Jessica Fletcher, Badass

I love watching television.  I try not to do too much of it because my taste in TV tends to fall into the lowest common denominator category rather than the subversive, intelligent category (think NCIS and Grey’s Anatomy rather than 30 Rock or anything on HBO and Showtime).  So when I watch television, I can’t make the argument I’m doing anything productive like making myself smarter.

I fell out of the habit of watching TV earlier this year when I had a friend move in for a few months while her house was being renovated.  The only working TV and cable connection is in my bedroom, where there is barely enough room in the mess for me to watch alone.  We did manage, after shifting massive piles of clothing and paper, toward the end of her tenure as my housemate to watch the entire series of Veronica Mars in preparation for the movie we both funded.  It was effort, though, and not comfortable for either of us.  So for the most part, while she lived here, I forwent my mindless habit because I felt guilty that I was the only one who could engage in it.

I started up again

at the beginning of this month when I started up again with swimming.  Swimming takes everything out of me and leaves me with not that much energy.  How little energy?  So little that as I imitate an inanimate lump of flesh in my TV chair, I can’t even be bothered to watch shows that I haven’t seen before.  I have only the capacity to watch reruns, and not even recent reruns.  Y’all.  My “new” favorite show is Murder, She Wrote.
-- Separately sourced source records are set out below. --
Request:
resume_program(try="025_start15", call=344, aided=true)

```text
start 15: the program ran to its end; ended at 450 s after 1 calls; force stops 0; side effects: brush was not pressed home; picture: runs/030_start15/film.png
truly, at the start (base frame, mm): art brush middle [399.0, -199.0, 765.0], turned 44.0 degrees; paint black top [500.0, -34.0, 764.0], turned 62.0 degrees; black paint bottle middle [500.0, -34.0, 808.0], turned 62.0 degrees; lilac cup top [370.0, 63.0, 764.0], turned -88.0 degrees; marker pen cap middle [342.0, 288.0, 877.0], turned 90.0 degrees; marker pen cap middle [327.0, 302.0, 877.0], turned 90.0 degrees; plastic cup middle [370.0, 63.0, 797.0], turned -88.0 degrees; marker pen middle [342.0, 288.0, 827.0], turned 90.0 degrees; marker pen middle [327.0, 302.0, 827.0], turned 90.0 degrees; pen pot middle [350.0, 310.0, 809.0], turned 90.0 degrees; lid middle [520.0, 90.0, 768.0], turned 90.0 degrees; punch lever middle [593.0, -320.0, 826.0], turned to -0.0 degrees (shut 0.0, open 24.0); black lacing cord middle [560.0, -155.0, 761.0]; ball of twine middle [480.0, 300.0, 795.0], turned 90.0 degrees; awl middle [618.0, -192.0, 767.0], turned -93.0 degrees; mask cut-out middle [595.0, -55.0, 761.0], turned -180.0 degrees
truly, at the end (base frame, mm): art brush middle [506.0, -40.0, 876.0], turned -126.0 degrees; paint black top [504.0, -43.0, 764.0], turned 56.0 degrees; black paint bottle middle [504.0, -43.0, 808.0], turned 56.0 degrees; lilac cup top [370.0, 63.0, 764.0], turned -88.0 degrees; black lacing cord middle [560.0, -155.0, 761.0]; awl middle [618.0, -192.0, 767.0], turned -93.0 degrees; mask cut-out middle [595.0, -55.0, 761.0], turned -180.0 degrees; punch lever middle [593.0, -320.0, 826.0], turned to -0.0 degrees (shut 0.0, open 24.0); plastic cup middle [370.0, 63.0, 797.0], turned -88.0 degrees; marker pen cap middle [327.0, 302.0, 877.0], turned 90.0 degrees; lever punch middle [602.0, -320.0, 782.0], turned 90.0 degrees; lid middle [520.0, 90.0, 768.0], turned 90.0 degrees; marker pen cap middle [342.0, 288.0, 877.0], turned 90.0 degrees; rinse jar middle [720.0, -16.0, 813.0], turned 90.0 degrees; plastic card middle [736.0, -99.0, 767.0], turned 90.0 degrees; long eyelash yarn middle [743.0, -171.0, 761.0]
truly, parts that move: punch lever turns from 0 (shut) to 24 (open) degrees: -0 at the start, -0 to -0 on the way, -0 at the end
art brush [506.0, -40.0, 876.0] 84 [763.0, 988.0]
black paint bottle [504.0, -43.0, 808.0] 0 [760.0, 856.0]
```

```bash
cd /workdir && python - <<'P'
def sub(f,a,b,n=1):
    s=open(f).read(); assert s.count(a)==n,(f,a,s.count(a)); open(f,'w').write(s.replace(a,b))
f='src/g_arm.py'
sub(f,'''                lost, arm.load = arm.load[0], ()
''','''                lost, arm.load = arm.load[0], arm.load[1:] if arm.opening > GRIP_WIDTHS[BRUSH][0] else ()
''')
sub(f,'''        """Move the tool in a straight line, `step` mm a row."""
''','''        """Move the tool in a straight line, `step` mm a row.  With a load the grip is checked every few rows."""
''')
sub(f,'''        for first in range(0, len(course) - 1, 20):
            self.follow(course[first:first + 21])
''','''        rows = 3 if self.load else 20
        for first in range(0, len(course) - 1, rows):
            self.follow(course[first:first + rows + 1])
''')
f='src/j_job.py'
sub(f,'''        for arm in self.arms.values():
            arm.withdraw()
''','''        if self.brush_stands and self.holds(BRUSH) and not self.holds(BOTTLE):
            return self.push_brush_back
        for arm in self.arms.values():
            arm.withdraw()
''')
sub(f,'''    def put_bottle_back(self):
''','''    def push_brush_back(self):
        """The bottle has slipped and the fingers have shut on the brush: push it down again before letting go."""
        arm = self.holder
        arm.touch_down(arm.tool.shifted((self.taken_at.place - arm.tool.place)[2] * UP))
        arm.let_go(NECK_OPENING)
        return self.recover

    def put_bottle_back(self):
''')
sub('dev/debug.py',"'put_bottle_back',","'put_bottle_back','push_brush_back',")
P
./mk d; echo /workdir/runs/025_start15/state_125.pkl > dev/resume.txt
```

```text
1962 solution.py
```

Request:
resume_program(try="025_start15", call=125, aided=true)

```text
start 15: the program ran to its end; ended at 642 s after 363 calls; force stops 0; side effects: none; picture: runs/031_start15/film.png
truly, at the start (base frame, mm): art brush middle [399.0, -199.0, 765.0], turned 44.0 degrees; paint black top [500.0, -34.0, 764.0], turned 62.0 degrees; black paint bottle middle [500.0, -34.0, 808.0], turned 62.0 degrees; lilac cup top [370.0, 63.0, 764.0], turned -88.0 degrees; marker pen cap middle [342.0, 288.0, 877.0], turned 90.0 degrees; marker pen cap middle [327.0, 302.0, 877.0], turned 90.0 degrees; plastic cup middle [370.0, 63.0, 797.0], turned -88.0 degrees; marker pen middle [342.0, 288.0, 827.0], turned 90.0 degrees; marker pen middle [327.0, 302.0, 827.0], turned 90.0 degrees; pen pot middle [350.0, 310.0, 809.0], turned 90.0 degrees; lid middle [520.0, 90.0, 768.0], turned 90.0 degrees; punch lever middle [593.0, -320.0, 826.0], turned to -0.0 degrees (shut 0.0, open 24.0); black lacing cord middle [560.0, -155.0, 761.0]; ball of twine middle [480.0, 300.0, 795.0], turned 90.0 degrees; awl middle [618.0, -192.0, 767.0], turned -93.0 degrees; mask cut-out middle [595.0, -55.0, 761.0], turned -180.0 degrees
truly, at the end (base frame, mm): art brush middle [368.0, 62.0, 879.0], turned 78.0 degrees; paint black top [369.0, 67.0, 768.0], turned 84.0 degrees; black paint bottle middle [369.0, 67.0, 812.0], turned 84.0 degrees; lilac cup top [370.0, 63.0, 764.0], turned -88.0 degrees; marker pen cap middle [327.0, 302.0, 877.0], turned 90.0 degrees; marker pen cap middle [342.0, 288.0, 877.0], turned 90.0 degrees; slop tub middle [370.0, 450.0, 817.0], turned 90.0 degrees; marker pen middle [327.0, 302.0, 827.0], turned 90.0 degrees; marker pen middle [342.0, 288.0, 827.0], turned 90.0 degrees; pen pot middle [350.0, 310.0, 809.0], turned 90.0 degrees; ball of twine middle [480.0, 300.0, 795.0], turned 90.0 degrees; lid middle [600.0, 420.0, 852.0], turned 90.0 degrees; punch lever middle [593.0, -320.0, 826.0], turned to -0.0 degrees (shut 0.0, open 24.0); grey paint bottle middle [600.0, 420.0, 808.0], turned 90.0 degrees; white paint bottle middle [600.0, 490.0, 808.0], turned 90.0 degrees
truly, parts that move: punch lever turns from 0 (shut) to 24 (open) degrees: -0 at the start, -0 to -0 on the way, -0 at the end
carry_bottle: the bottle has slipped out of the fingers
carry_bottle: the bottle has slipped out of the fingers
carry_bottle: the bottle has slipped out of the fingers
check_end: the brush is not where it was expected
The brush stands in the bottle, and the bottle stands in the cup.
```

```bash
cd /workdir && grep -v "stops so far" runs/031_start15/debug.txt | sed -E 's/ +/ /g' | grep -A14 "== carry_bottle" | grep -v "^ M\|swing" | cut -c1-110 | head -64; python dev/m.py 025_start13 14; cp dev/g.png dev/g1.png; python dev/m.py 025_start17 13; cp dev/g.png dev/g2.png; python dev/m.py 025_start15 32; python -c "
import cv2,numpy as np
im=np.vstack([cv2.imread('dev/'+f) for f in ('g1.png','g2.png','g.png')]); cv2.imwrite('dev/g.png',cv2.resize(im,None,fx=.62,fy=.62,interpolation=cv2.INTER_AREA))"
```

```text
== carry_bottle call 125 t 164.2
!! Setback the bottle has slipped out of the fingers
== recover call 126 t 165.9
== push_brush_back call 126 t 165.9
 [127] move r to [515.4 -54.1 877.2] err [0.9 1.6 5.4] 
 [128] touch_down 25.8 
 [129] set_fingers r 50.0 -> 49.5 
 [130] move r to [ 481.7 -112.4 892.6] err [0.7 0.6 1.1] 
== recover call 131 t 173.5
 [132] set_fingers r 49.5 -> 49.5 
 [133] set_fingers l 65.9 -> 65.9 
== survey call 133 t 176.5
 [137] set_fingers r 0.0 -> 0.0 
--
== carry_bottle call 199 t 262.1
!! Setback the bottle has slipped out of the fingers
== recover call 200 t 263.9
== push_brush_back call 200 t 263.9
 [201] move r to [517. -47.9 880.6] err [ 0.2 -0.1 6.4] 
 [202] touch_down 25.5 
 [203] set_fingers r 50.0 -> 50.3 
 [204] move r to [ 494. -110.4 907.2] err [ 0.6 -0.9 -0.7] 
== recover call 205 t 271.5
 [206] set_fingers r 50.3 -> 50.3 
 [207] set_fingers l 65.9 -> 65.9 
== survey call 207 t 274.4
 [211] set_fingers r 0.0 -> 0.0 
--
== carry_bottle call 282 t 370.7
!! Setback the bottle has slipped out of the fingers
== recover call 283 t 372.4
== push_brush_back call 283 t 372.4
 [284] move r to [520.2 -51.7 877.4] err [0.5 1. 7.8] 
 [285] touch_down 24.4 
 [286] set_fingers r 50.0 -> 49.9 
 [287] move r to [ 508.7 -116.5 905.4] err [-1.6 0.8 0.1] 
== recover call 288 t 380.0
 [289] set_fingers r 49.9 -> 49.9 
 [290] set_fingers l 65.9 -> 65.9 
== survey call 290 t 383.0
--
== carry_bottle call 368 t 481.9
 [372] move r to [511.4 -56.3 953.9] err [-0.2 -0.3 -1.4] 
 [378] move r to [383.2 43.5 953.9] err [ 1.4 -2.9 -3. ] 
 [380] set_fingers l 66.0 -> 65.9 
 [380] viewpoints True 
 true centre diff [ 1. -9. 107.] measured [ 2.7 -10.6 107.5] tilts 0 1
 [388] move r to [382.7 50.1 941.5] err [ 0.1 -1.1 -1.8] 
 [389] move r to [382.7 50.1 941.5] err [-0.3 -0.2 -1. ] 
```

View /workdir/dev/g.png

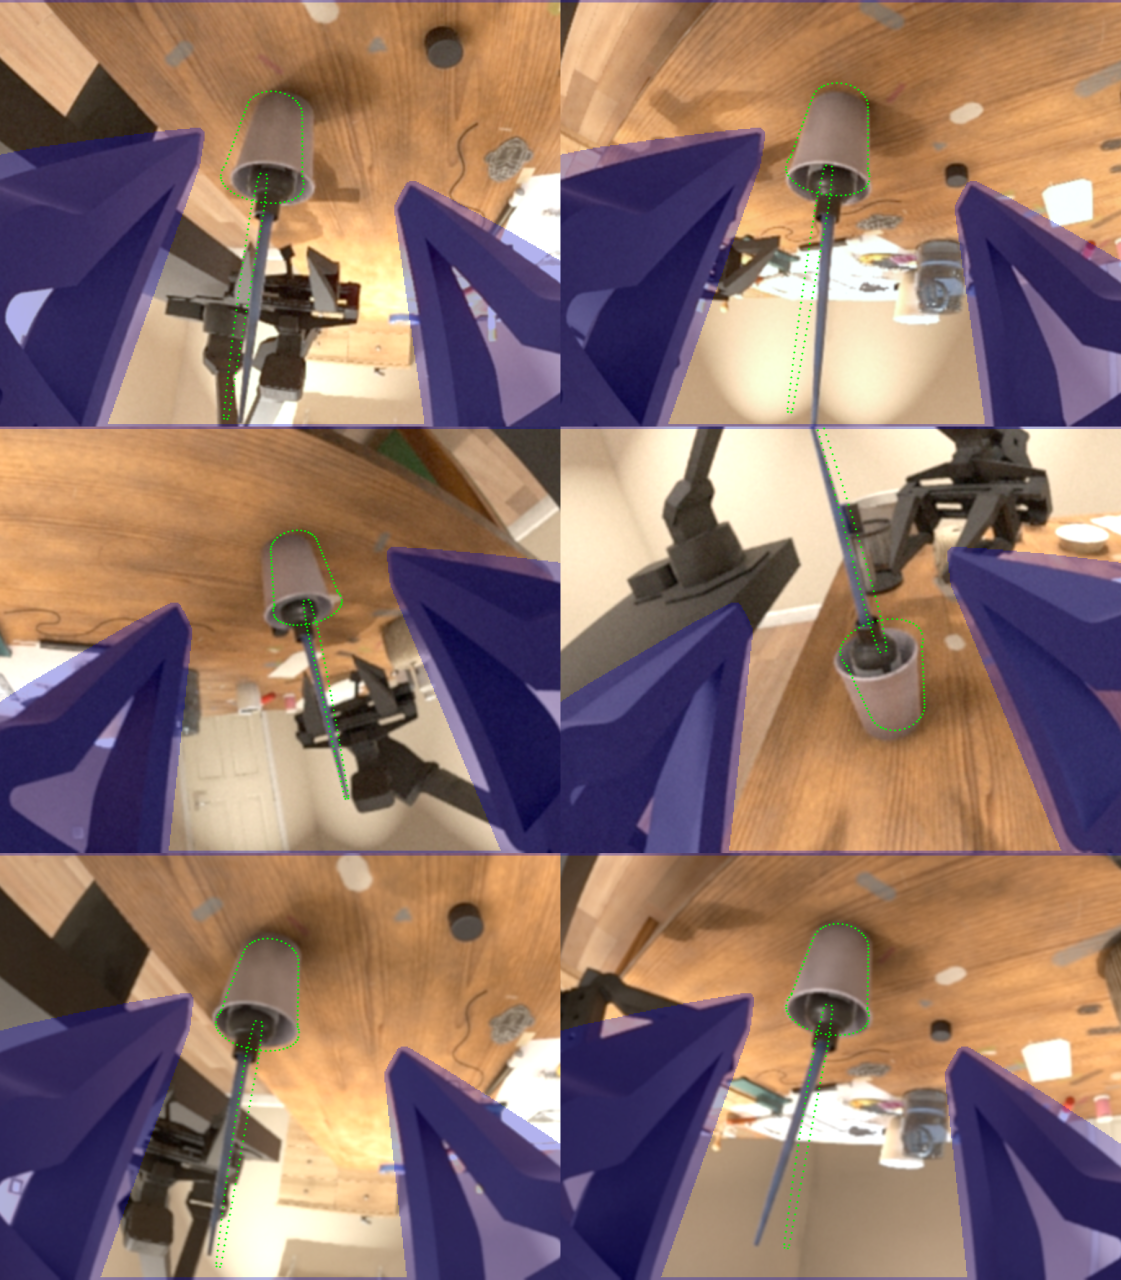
Snicker all you want.  Judging from the things that get advertised during M,SW (various age-related medical supplies and medications, annuities, special life insurance to cover funeral costs, LifeAlert, etc.), I deserve it.  The show, even in its heyday, skewed toward an older crowd, and not the coveted 18-49 demographic the networks covet.  I started watching because it was easy and familiar, but now I’m watching because Jessica Fletcher, product of the 1980s and 1990s, is a 21st century badass.

Don’t believe me?  Consider this.  She is a 50-something widow from a tiny, rural town in New England.  She’s also smarter and more observant and logical than most of the police who investigate the murders that happen around her (yes, yes, more than her share – not the point of this post).  Even though she is an incredibly successful writer of murder mysteries, people who meet her are rude to her.  They patronize her, condescend to her, dismiss the things she says.  She’s an old lady from the sticks – what does she know?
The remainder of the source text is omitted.